I'm a PhD student at Dartmouth working with Prof. Adithya Pediredla in the Rendering and Imaging Science Lab (RISc). My research focuses on building novel imaging systems by leveraging various sensor modalities (namely event cameras, RGBD sensors, etc.). My current research is mainly focused on Novel Acousto-Optic Imaging Systems for fast scanning and communication applications. I am particularly interested in exploring ways to harness ML or non-ML procedures for various real-world applications. Prior to my PhD, I completed my Master's working with Prof. PJ Narayanan at the intersection of 3D Vision and Real-Time Graphics.
Some things I'm interested in:
- Sensors (ToF, Motion Contrast, etc.)
- ML for Imaging
- Processing sensor data
- HPC and Automation for real-world applications
Some personal facts:
- I like capturing low-light images.
- Listening to music
- Driving (I enjoy driving long distances)
- I collect a lot of superhero merchandise and am fond of bubble tea.
Publications:
- Structured light with a million light planes per second - Dhawal Sirikonda, Praneeth Chakravarthula, Ioannis Gkioulekas, Adithya Pediredla. arXiv, 2025.
- GSN: Generalisable Segmentation in Neural Radiance Field - Vinayak Gupta, Rahul Goel, Dhawal Sirikonda, P. J. Narayanan.
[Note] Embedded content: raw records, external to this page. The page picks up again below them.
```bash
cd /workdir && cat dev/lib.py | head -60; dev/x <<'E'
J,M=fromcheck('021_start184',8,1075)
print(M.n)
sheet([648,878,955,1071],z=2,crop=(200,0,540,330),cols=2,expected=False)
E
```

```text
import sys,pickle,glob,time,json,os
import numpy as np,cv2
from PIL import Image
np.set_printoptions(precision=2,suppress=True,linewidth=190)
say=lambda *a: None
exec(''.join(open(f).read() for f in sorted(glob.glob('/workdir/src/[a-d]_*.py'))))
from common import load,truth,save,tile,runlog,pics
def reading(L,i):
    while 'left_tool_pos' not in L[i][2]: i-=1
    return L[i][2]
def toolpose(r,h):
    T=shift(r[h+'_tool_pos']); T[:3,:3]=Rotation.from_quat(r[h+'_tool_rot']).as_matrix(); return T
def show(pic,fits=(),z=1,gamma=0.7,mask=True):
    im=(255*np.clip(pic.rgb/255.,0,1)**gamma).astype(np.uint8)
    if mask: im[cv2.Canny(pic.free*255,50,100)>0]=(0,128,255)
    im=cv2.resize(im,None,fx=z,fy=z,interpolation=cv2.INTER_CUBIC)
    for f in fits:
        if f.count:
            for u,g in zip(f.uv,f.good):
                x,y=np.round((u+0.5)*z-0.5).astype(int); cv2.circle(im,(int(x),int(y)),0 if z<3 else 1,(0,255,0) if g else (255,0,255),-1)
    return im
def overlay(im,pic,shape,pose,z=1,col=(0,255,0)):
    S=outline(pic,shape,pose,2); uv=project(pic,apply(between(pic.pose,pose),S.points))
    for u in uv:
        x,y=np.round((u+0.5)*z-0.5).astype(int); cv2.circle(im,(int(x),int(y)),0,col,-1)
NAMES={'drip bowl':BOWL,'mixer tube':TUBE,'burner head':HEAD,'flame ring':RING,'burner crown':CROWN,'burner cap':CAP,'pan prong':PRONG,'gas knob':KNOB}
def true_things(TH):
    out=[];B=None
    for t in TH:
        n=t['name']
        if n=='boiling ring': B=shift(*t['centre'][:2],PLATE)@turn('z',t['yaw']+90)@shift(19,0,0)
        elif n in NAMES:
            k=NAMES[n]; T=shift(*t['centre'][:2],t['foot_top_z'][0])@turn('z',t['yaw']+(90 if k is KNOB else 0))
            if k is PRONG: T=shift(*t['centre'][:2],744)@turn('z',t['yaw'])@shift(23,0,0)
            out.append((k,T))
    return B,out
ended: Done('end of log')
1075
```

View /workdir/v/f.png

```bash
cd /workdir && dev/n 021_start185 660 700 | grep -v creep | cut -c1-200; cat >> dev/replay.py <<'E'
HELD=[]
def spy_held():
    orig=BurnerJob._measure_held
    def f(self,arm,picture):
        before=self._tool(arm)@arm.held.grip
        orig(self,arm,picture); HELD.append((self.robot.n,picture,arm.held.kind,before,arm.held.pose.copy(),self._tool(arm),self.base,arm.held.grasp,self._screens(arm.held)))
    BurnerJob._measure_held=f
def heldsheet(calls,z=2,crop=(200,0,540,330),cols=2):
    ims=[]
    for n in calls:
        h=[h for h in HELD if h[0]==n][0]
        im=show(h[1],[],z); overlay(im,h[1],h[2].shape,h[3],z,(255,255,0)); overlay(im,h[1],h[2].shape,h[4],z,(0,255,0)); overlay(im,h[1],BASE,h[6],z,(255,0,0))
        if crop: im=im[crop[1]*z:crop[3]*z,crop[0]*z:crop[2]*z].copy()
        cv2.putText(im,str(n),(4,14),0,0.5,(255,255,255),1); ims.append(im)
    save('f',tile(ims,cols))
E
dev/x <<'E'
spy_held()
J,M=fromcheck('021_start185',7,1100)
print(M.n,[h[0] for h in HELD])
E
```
AAAI '24, 2024.
- FusedRF: Fusing Multiple Radiance Fields - Rahul Goel, Dhawal Sirikonda, Rajvi Shah, P. J. Narayanan. XRNeRF CVPR Workshop Paper, 2023.
- Interactive Segmentation of Radiance Fields - Rahul Goel*, Dhawal Sirikonda*, Saurabh Saini, P. J. Narayanan. CVPR '23, 2023.
- Real-Time Rendering of Arbitrary Surface Geometries using Learnt Transfer - Dhawal Sirikonda, Aakash KT, P. J. Narayanan. ICVGIP '22, 2022.
- Learnt Transfer for Surface Geometries - Dhawal Sirikonda, Aakash KT, P. J. Narayanan. HPG '22, 2022.
- StyleTRF: Stylizing Tensorial Radiance Fields - Rahul Goel*, Dhawal Sirikonda*, Saurabh Saini, P. J. Narayanan. ICVGIP '22, 2022.
- PRTT: Precomputed Radiance Transfer Textures - Dhawal Sirikonda, Aakash KT, P. J. Narayanan. arXiv, 2022.
- Transfer Textures for Fast Precomputed Radiance Transfer - Dhawal Sirikonda, Aakash KT, P. J. Narayanan. EuroGraphics '22, 2022.
- Neural View Synthesis with Appearance Editing from Unstructured Images - Pulkit Gera, Aakash KT, Dhawal Sirikonda, P. J. Narayanan. ICVGIP '21, 2021.
- Appearance Editing with Free-viewpoint Neural Rendering - Pulkit Gera, Aakash KT, Dhawal Sirikonda, Parikshit Sakurikar, P. J. Narayanan. arXiv, 2021.
(* = Equal contribution)
Projects:
- Using AO to Sculpt and Steer Light Planes at High Speeds for Scanning Applications: (Research Project) - This project focuses on leveraging Acousto-Optic (AO) techniques to dynamically sculpt and steer light planes at high speeds, enabling efficient and precise scanning applications.
- Underwater Communication: (Research Project) - This project explores the use of Acousto-Optic (AO) sculpting techniques to enhance underwater communication systems.
- Object retrieval from Radiance Fields: (Research Project in collaboration with Dr. Rajvi Shah) - Interactive object and sub-scene retrieval from scenes represented as Radiance Fields. The work involves growing high-confidence object content to encompass intricate details, aiming for accurate retrieval.
- Real-time rendering of Implicit Surfaces using Precomputed Radiance Transfer: (Thesis: CVIT, IIIT-H, 2022) - A simple yet fast approach to address the lack of storage schema in the functional representation of surfaces for the incorporation of Precomputed Radiance transfer (Spherical Harmonics) for both glossy and diffuse materials.
- Exploring storage schemas for Transfer Vector Storage: (Research Project, IIIT-H, 2022) - The project was based on the exploration of storage schemas (UV and Vertex attributes), to find optimal sampling and interpolation for artifact-free renders.
- Appearance Editing and Novel View Synthesis of captured data: (Research project: CVIT, IIIT-H, 2021) - The project extends Novel View synthesis pipelines to accommodate appearance edits. Preprocessing the data using Differentiable rendering for the separation appearance, followed by a disentangled rendering framework.